Dionna and Pheonix were closest in age growing up. He loved to be near her because of her sweet, caring voice. Any time he heard “Pheeny” in her voice, he’d turn quickly to receive her loving embrace. Very much like Nikki, Dionna was Pheonix’s friend and caretaker. She was always there to play a game or help him get something he needed. Dionna loved Pheonix’s laugh and crazy sense of humor. They would make faces at each other and laugh when grown-ups were being ridiculous in their eyes. And then there was Dane, Dionna’s older brother. Dane and Pheonix had a brothers relationship. I told Dane that the best gift he ever gave Pheonix was that he treated him with respect and love. Dane did not fear what others thought when he posted selfies with his “lil’ bro” or when he talked about his cousin to his friends. Their friendship motivated Pheonix to want more and to push himself harder because he wanted to be like his cousin Dane. I always felt bad at family events when everyone would greet Pheonix and he would be looking past all of them to see Dane. When he saw him, this incredible smile would take over Pheonix’s face and there was nothing but joy that Dane was there. Their friendship was sealed when he and Pheonix sat and watched basketball together by themselves, away from the main group at a family event. Pheonix was 8 years old at the time, but had never been away from another adult or caretaker. I sat nervously in the other room and checked several times to make sure Dane didn’t need me to help Pheonix with anything. They both gave me the “what’s your deal” face when I would check on them. The next day Pheonix absolutely insisted he have a basketball he spotted at the store. Pheonix had never shown an interest in basketball before. That basketball still sits in his room as a treasured toy and memory. Pheonix had to be near Dane at every family event because he felt most independent when they were together. He wasn’t a boy with a disability with Dane; he was just a boy.
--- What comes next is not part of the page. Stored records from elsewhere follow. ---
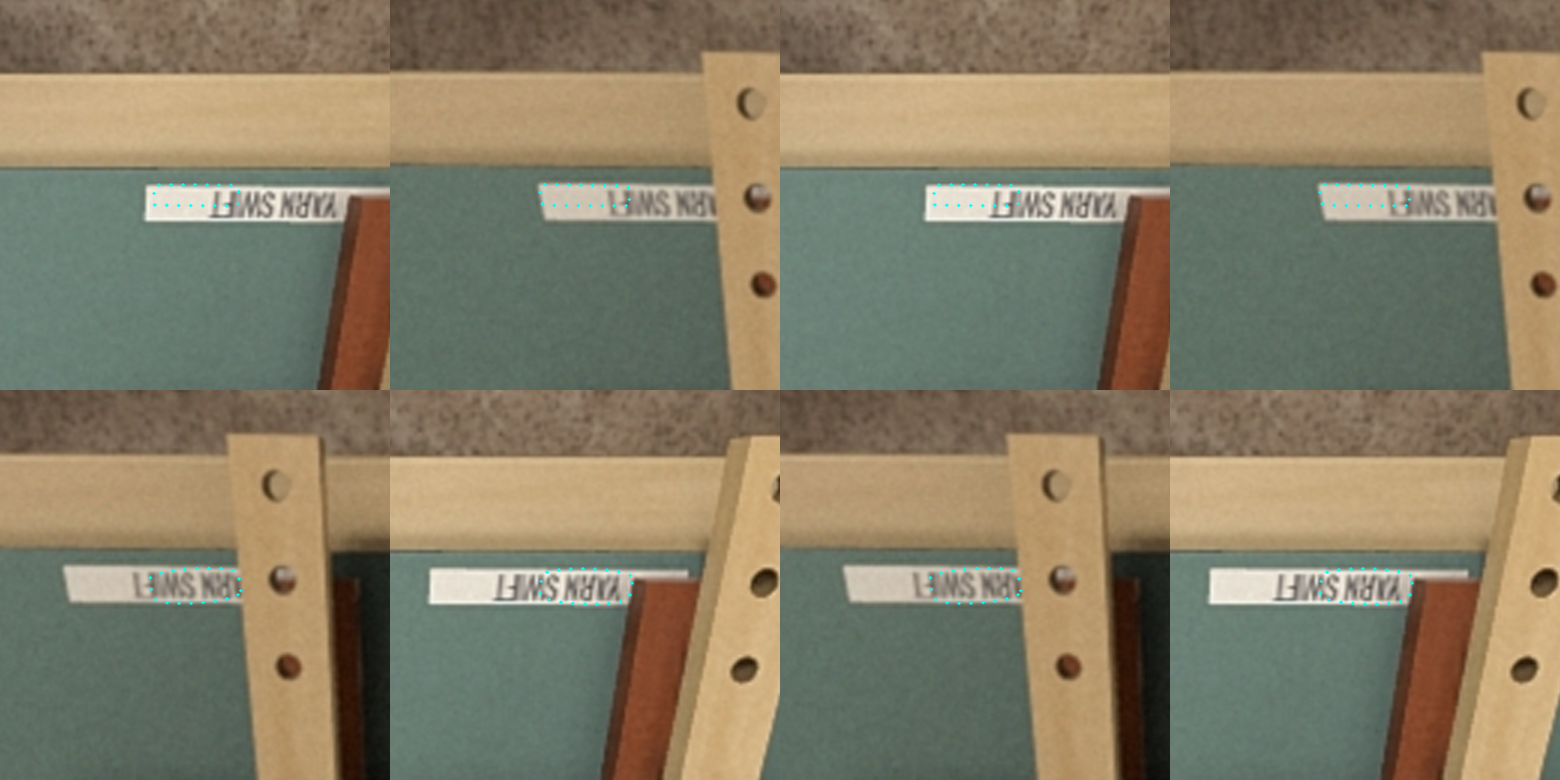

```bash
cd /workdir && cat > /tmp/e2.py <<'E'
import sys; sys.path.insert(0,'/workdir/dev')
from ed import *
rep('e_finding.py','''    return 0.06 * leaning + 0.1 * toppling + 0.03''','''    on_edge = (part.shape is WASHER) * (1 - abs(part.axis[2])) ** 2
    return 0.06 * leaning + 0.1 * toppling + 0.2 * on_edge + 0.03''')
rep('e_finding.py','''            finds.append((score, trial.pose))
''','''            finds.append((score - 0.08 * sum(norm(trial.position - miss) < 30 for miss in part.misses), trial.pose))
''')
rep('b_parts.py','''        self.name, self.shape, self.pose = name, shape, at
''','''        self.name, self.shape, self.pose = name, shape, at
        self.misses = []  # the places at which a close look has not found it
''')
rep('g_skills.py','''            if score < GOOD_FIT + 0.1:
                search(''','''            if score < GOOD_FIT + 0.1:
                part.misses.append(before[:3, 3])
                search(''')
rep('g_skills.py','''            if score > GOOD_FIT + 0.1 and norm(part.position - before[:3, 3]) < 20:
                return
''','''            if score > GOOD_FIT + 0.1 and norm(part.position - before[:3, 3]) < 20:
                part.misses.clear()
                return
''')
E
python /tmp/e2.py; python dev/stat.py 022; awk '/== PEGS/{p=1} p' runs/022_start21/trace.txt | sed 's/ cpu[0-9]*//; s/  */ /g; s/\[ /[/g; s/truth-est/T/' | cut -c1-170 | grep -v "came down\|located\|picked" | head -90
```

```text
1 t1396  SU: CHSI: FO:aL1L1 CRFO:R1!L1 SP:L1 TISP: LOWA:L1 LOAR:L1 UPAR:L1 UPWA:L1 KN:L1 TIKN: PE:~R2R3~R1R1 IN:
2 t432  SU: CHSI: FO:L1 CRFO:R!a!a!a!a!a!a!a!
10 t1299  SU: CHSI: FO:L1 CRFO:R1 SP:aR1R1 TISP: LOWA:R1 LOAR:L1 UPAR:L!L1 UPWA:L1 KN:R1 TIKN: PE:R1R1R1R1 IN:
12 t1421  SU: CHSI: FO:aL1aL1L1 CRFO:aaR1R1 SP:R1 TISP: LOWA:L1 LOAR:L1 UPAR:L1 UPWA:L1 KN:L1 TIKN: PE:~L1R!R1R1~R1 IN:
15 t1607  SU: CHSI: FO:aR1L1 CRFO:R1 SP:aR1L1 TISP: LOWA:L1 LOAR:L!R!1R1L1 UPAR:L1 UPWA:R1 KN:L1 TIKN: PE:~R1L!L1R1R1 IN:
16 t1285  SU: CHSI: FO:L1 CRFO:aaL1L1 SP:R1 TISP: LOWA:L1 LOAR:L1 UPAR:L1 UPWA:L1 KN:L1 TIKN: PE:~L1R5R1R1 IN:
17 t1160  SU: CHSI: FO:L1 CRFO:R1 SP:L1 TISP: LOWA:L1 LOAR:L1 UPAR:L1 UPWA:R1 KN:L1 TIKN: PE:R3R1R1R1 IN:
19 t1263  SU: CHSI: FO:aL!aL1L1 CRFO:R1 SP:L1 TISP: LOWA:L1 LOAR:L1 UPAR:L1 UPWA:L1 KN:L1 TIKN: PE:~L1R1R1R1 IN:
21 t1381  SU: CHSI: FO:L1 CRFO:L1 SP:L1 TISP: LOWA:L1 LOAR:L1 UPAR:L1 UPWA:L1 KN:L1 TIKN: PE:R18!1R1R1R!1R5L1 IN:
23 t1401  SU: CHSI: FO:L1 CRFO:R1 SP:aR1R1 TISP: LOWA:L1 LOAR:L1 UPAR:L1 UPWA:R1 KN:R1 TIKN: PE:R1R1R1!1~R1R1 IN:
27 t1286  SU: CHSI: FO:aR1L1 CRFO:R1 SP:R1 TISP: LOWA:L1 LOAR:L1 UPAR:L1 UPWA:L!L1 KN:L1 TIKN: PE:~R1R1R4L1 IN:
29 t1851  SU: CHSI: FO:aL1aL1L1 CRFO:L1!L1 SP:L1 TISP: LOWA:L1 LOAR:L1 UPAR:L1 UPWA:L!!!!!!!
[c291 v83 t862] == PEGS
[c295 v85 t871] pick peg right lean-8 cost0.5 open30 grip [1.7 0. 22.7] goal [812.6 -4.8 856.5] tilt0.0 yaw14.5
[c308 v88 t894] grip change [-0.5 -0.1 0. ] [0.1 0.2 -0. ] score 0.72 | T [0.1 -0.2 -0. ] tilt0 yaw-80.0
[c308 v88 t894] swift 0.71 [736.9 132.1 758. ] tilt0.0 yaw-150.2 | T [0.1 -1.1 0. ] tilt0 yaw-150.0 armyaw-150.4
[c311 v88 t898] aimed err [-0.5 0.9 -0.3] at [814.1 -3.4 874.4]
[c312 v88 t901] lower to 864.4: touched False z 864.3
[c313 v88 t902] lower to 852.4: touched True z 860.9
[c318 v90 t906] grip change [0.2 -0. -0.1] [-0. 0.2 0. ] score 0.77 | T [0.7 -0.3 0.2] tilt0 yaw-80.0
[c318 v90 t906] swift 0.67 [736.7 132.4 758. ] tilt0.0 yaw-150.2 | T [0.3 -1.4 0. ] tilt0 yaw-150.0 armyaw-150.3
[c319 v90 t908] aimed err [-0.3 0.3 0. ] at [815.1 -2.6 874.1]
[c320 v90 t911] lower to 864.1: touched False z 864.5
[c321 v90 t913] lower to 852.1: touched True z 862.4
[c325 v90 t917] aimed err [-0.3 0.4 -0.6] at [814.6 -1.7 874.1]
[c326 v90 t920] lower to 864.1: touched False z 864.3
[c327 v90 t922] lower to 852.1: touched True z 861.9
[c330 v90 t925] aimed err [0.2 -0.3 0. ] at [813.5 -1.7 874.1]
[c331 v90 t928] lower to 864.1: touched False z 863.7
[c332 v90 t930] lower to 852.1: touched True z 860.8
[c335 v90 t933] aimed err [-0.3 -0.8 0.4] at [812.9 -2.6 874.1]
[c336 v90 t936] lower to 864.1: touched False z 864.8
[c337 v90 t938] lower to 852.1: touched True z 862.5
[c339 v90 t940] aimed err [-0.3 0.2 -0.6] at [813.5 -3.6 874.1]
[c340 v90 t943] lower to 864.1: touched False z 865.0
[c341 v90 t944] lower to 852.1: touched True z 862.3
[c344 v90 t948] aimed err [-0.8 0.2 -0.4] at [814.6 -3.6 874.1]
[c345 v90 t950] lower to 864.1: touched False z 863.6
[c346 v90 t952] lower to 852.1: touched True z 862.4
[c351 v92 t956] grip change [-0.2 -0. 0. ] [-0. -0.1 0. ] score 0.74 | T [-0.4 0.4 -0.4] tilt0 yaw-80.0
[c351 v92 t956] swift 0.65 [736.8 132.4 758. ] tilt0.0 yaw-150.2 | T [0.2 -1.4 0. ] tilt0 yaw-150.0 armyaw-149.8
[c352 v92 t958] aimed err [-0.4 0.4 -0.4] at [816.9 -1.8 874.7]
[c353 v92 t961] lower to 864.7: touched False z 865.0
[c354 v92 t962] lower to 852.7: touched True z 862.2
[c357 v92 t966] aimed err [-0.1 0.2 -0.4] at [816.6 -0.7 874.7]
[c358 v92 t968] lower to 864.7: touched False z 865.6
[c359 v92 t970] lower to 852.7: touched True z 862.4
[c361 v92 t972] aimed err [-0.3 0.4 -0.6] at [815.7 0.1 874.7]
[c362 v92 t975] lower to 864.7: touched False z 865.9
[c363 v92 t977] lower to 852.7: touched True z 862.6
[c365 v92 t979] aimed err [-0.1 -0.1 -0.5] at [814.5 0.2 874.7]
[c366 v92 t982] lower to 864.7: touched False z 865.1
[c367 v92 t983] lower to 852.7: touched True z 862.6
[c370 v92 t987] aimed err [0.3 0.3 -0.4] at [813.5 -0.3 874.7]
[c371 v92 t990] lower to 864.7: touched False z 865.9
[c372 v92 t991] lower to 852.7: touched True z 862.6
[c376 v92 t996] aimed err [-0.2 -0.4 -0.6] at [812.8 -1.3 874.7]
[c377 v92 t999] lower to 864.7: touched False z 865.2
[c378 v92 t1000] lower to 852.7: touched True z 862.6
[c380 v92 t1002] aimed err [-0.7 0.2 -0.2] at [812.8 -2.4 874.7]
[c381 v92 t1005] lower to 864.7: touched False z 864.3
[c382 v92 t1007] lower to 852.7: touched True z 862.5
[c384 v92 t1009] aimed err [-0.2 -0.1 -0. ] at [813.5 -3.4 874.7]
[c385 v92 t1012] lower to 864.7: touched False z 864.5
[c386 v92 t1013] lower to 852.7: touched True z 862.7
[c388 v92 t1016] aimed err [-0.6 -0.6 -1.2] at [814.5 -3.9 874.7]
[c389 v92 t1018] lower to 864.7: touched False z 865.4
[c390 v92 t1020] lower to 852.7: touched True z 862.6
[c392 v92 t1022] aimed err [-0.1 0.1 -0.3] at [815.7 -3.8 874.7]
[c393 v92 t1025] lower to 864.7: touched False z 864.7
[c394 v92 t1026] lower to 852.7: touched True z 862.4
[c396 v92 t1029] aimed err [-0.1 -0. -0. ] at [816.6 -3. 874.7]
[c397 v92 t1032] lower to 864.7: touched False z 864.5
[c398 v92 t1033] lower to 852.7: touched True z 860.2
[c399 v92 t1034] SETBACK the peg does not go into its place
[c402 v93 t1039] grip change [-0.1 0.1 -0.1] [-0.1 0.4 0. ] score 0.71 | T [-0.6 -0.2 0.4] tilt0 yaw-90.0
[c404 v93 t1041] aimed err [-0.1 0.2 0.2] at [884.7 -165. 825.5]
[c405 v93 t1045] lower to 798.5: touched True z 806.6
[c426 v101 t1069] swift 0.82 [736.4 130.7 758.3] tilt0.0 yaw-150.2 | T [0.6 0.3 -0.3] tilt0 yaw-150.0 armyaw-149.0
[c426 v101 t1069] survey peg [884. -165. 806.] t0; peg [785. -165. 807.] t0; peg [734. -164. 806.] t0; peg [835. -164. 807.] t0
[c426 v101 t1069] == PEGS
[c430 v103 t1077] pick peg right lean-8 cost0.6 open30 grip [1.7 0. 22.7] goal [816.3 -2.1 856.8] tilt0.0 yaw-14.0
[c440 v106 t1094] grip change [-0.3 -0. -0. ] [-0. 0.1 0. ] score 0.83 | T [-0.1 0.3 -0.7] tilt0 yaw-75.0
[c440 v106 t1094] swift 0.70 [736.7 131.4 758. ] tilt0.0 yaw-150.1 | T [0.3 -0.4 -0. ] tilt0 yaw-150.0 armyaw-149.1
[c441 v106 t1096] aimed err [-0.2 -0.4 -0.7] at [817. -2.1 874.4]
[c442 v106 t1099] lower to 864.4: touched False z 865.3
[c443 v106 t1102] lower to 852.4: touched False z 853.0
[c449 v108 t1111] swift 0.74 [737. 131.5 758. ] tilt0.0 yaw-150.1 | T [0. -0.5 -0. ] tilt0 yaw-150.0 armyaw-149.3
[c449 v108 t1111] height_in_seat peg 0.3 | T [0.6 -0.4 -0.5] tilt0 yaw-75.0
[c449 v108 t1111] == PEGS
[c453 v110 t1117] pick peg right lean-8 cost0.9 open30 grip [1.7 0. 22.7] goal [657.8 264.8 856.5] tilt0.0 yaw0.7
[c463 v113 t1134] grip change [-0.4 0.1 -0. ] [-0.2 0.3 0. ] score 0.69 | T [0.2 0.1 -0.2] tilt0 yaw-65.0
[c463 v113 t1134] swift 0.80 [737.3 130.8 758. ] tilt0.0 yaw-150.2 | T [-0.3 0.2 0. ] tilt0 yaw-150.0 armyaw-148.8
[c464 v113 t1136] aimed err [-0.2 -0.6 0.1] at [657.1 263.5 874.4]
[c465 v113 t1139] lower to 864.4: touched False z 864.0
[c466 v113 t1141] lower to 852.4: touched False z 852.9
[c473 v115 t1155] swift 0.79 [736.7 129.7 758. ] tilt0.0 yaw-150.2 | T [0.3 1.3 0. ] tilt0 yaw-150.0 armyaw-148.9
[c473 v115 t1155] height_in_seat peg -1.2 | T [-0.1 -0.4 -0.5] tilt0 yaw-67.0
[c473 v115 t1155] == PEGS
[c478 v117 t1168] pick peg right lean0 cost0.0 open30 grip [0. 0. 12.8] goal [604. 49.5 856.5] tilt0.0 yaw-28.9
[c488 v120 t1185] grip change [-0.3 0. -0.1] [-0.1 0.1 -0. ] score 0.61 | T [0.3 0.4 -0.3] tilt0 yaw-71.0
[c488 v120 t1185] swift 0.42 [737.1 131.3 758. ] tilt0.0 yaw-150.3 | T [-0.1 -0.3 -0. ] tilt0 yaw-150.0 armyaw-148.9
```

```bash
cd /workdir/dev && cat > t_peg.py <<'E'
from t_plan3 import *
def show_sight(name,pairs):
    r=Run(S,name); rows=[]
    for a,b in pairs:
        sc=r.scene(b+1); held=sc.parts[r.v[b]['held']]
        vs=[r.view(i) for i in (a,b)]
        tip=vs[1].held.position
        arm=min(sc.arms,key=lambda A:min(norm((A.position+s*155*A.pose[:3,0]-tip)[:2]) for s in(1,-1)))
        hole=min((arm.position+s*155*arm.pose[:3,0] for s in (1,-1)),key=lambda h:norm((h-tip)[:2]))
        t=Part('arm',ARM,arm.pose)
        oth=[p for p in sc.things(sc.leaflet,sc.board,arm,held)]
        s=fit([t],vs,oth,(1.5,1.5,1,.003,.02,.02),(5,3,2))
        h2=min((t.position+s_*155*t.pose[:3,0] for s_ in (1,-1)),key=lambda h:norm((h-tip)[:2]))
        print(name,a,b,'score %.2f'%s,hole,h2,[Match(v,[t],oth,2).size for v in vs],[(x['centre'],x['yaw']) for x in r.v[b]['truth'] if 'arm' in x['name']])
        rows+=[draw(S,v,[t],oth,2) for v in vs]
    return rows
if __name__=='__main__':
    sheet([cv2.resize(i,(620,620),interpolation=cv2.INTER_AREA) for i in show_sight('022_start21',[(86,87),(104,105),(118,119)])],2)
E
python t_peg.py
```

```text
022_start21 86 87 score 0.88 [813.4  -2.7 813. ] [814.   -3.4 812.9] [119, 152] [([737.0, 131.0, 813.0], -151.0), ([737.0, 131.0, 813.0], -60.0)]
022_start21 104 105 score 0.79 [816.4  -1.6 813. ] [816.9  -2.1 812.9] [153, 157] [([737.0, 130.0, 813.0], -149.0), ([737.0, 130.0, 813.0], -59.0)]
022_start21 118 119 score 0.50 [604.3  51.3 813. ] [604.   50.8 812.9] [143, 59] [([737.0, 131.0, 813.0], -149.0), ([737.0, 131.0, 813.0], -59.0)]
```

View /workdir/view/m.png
I am thankful for the friendships Pheonix had with his cousins. It was like having 9 brothers and sisters. They all had special gifts to give with their unique talents and differing personalities. Pheonix admired them all for their different strengths and used their love for him to increase his own strength. Life growing up would have been very different for Pheonix if he had not been surrounded by so many caring, amazing children. He experienced life though their interactions with him. He wanted to stand when they stood and he wanted to laugh and play when they did. Cousins are forever friends and I know that a little spark of his spirit passed to each of them so they can carry him with them and continue filling other lives with joy through their beautiful, accepting hearts.